Personalmente sono addolorata di questa querelle, perchè ritengo che un’educazione laica dovrebbe anche lasciare ai ragazzi la possibilità di crescere nei valori Cristiani, se lo vogliono. Togliere il Crocifisso dalla classe dove sono sicura che la maggioranza dei bambini hanno genitori Cattolici che hanno fatto battezzare i loro piccoli, che li presenteranno per la Prima Comunione o li hanno già presentati… significa privilegiare un pensiero che è magari isolato …

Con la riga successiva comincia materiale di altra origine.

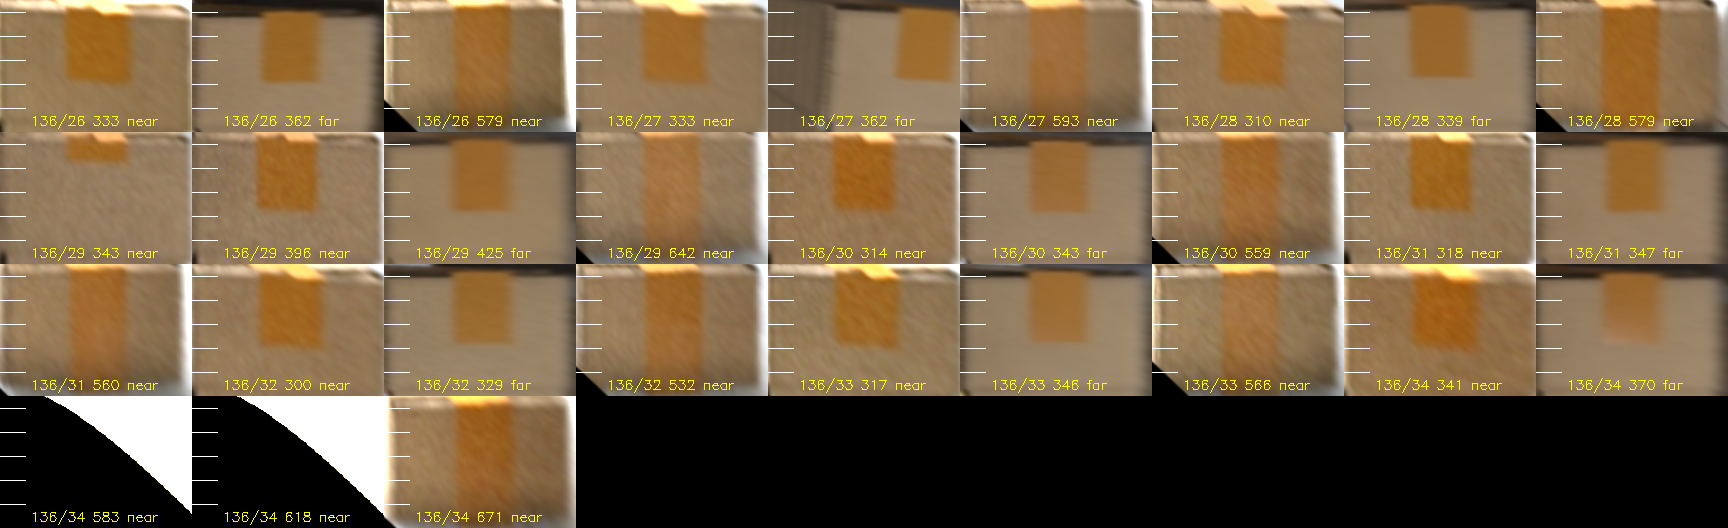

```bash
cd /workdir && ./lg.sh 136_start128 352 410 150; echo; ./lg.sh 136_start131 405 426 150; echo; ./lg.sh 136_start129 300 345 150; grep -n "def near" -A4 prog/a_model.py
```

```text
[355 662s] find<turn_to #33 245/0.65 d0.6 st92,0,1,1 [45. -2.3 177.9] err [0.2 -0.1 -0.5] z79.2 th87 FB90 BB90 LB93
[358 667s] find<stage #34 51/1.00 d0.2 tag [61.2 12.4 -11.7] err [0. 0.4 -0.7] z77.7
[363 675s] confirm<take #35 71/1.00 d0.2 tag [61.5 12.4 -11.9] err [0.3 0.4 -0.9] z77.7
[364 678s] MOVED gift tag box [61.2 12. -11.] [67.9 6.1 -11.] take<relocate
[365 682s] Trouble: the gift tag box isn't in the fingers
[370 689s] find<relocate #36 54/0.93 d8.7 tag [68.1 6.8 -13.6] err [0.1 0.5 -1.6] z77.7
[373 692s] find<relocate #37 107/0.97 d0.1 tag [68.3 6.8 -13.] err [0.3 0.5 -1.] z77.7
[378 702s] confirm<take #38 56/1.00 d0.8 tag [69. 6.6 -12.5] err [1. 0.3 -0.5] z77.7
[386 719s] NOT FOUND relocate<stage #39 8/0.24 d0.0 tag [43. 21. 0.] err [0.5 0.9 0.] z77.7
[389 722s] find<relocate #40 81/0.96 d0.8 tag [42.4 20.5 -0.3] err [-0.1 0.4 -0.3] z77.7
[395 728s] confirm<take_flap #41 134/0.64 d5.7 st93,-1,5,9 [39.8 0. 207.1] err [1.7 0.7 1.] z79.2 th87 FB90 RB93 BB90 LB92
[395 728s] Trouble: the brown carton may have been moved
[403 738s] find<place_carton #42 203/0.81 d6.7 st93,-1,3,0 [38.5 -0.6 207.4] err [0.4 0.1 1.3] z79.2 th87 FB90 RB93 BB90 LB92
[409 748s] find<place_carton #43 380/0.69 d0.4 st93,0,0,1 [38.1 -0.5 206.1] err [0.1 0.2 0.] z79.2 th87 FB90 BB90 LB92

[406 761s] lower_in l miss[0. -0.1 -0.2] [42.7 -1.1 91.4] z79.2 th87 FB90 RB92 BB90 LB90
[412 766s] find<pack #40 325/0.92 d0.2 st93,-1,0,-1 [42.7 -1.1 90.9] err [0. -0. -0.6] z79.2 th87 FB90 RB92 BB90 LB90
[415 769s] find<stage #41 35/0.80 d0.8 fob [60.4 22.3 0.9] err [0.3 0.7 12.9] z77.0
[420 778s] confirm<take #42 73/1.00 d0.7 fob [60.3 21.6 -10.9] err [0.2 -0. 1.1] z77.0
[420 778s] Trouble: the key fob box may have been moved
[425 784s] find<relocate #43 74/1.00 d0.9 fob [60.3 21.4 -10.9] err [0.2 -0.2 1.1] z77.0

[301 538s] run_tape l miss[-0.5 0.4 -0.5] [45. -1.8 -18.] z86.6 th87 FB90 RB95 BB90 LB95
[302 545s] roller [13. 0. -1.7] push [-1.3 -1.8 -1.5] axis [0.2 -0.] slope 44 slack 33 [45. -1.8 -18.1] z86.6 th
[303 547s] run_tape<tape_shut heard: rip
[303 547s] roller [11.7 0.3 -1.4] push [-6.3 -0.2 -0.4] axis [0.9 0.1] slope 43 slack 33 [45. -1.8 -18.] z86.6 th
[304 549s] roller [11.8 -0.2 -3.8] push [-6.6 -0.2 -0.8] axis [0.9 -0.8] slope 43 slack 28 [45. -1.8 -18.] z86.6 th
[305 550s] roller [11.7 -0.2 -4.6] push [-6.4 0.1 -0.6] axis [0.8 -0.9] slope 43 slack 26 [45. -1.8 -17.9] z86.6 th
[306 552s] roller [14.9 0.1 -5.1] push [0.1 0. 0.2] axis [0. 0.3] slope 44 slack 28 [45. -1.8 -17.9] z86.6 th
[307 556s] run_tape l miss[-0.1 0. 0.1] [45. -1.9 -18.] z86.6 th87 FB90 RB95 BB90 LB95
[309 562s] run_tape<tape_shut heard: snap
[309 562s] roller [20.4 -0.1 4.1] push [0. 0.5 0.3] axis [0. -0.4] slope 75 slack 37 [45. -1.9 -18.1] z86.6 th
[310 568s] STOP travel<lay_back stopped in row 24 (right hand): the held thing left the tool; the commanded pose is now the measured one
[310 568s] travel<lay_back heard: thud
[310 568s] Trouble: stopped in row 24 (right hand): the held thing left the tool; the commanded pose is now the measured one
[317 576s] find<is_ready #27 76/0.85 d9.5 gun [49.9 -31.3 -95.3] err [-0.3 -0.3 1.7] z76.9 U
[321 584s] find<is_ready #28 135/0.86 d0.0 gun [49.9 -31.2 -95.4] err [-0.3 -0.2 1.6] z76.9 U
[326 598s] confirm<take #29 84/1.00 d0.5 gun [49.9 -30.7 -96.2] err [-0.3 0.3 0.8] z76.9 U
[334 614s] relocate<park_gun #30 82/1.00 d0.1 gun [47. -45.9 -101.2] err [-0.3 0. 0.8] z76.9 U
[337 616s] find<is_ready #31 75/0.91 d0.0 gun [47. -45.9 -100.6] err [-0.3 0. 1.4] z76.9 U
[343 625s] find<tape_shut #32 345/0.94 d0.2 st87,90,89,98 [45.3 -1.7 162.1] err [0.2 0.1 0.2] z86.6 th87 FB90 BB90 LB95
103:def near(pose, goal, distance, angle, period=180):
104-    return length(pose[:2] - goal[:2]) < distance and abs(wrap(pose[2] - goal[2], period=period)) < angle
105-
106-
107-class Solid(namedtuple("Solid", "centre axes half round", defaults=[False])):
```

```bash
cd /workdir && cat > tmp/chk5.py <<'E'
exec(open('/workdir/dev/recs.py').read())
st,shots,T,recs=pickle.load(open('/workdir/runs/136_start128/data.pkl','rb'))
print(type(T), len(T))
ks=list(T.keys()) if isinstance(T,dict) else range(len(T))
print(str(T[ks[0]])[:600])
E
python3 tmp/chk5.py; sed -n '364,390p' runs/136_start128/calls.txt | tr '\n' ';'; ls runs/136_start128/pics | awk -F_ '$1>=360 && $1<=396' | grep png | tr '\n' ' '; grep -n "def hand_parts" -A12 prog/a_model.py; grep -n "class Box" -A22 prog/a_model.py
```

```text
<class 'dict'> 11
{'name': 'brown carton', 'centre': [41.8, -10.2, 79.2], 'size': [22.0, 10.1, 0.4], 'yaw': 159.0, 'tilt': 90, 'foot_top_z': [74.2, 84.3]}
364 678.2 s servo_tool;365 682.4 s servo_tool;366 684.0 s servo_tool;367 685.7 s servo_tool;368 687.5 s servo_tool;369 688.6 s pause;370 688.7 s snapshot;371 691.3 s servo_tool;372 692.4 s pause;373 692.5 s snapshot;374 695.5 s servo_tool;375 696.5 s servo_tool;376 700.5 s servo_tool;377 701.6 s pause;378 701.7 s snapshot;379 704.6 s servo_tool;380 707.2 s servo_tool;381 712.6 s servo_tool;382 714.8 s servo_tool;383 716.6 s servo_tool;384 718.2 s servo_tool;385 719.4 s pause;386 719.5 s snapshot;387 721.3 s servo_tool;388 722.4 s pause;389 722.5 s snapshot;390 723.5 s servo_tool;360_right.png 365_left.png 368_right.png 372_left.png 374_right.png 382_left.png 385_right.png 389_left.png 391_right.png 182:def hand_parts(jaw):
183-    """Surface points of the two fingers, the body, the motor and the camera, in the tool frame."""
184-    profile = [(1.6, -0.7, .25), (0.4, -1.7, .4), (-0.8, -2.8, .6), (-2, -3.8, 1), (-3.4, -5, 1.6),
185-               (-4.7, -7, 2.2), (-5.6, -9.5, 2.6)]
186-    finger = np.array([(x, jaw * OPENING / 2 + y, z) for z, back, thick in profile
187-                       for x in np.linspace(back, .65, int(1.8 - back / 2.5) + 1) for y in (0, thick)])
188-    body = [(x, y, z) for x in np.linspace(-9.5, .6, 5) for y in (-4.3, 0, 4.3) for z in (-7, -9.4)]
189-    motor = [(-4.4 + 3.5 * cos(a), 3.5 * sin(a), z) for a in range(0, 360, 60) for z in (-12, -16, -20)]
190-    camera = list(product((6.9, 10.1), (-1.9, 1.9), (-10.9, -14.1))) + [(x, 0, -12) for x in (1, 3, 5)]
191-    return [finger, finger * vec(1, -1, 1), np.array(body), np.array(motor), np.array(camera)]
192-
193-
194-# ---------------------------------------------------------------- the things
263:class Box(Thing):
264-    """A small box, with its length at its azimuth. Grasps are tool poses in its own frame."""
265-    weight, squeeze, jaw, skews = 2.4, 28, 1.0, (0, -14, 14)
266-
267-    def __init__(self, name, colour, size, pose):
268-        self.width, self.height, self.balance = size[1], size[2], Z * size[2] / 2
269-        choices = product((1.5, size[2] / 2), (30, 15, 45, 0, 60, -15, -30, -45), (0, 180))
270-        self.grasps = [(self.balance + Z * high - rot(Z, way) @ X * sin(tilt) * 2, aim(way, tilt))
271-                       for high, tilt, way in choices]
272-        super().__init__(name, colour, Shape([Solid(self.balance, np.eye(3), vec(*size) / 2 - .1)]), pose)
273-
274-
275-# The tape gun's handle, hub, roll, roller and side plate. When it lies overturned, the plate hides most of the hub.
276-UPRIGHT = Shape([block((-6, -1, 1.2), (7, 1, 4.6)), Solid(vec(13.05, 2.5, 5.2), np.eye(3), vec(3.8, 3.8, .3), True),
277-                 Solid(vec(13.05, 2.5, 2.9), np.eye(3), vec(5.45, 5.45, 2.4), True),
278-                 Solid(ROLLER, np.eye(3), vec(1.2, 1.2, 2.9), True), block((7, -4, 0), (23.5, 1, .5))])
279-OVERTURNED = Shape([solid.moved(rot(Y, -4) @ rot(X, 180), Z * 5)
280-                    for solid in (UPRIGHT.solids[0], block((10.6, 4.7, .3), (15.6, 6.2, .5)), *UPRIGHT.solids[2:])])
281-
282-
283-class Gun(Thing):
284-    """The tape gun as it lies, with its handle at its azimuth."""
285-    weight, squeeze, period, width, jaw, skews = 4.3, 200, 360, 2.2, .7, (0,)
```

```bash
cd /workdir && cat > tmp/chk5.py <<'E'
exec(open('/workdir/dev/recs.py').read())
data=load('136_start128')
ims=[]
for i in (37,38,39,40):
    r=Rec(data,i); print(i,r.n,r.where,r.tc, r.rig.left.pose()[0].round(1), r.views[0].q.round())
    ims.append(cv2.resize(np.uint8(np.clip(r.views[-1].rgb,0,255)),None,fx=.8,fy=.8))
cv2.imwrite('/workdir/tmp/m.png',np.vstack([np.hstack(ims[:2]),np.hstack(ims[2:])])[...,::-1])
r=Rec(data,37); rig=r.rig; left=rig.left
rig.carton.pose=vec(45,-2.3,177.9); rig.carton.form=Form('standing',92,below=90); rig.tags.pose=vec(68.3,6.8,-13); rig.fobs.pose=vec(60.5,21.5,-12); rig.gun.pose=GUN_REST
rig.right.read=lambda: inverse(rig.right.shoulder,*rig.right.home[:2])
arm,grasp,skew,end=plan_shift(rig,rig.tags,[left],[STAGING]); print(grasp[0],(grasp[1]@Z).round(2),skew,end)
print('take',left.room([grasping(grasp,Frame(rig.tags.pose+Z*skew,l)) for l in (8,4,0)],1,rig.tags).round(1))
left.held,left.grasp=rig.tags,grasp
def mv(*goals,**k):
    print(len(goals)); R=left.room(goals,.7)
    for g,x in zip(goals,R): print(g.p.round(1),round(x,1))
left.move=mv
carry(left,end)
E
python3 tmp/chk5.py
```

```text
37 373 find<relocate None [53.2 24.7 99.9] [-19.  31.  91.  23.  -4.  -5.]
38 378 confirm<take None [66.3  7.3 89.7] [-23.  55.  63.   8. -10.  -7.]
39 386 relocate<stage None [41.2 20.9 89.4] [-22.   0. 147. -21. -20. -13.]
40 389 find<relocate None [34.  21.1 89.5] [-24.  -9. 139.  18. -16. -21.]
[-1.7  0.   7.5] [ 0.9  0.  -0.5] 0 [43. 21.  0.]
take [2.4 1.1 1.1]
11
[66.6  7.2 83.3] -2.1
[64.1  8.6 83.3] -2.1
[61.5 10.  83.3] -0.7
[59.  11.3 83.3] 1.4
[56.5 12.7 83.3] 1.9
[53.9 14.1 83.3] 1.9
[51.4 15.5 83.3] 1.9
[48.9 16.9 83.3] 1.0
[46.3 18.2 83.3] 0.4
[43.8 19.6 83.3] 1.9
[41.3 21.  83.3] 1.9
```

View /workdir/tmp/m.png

Se poi dovessi dire tutto ciò che penso… credo che ci siano persone che hanno paura di quello che il Crocifisso significa. Hanno paura dell’Amore che salva le vite, hanno paura della generosità che dimentica l’IO con tutte le sue tirannie. Chi teme il Crocifisso, secondo me, teme l’Amore nelle sue forme più alte.

E c’è di più… temo che questo sia l’inizio di una nuova caccia alle streghe… perchè purtroppo la storia ci insegna che laddove manchi il Simbolo di un Credo subito c’è n’è un altro pronto a sostituirlo. E non vorrei vedere, al posto del Crocefisso, qualcosa di diverso… e di terribile.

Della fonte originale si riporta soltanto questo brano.